Virgil I. Grissom Elementary School was built in Houston, Texas, in 1967. Virgil Grissom Elementary School in Princeton, Iowa was one of four schools in Iowa named after astronauts in late 1967. Grissom's family members attended the 1968 dedication of Virgil I. Grissom Middle School in Mishawaka, Indiana. School No. 7 in Rochester, New York, was named for Grissom in April 1968. Devault Elementary School in Gary, Indiana, was renamed Grissom Elementary School in 1969 after Devault was convicted of conspiring to forge purchase orders. Virgil I. Grissom Middle School was dedicated in November 1969 in Sterling Heights, Michigan. Virgil I. Grissom High School was built in 1969 in Huntsville, Alabama. The school board in the Hegewisch community of Chicago, Illinois, voted to name their new school under construction Virgil I. Grissom Elementary School in March 1969. Grissom Elementary School in Tulsa, Oklahoma, was founded in 1969 and dedicated by Betty Grissom in 1970. Grissom Memorial Elementary School was dedicated in 1973 in Muncie, Indiana. Virgil I. Grissom Middle School was founded in Tinley Park, Illinois, in 1975.

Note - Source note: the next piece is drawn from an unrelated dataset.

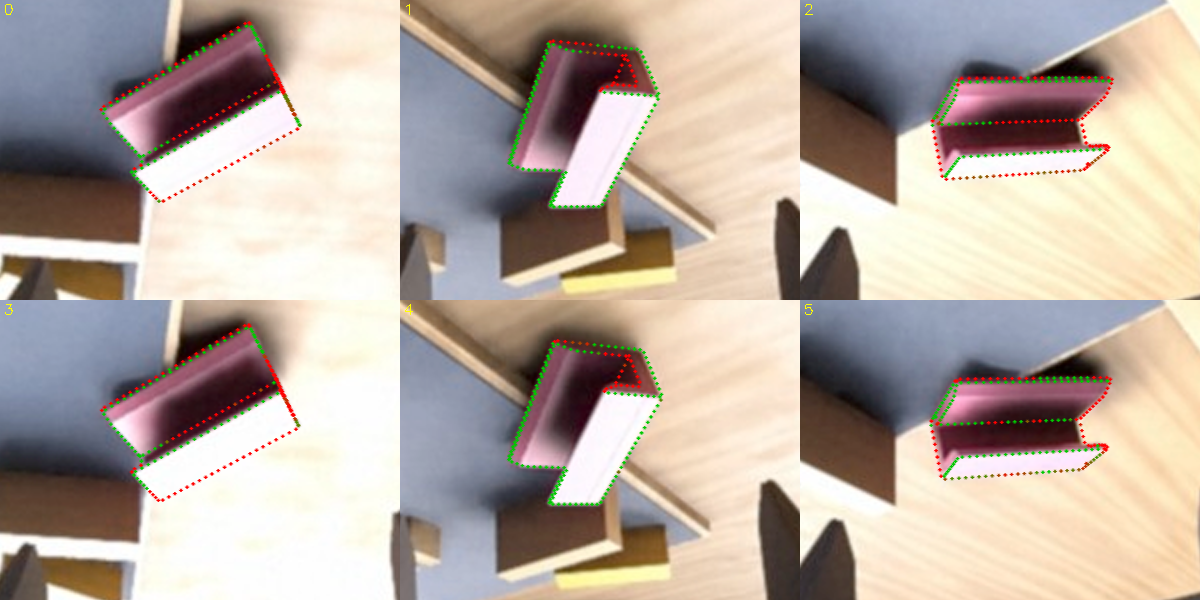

Virgil I. "Gus" Grissom Elementary School was operated by the Department of Defense Dependents Schools at the former Clark Air Base, Philippines. Originally named the Wurtsmith Hill School, it was renamed on November 14, 1968. It housed 3rd and 4th grade students. The school was severely damaged by the eruption of Mt. Pinatubo in 1991.
- Virgil I. Grissom Junior High School 226, South Ozone Park, Queens, New York City

== Film and television ==
Grissom has been noted and remembered in many film and television productions. Before he became widely known as an astronaut, the film Air Cadet (1951) starring Richard Long and Rock Hudson briefly featured Grissom early in the movie as a U.S. Air Force candidate for flight school at Randolph Field, San Antonio, Texas. Grissom was depicted by Fred Ward in the film The Right Stuff (1983) and (very briefly) in the film Apollo 13 (1995) by Steve Bernie. He was portrayed in the 1998 HBO miniseries From the Earth to the Moon (1998) by Mark Rolston. Actor Kevin McCorkle played Grissom in the third-season finale of the NBC television show American Dreams. Bryan Cranston played Grissom as a variety-show guest in the film That Thing You Do!. Actor Joel Johnstone portrays Gus Grissom in the 2015 ABC TV series The Astronaut Wives Club. In 2016 Gus Grissom was included in the narrative of the movie Hidden Figures. In 2018, he was portrayed by Shea Whigham in First Man. In 2020's Disney+ miniseries The Right Stuff, Grissom is portrayed by Michael Trotter.

In the 1984 film Star Trek III: The Search for Spock, the Federation starship USS Grissom is named for Grissom. Another USS Grissom was featured in a 1990 episode of the TV series Star Trek: The Next Generation, and was mentioned in a 1999 episode of Star Trek: Deep Space Nine. The character Gil Grissom in the CBS television series CSI: Crime Scene Investigation and the character Virgil Tracy in the British television series Thunderbirds are also named after the astronaut. NASA footage, including Grissom's Mercury, Gemini, and Apollo missions, was released in high definition on the Discovery Channel in June 2008 in the television series When We Left Earth: The NASA Missions.

When Grissom died, he was in the process of writing a book about Gemini.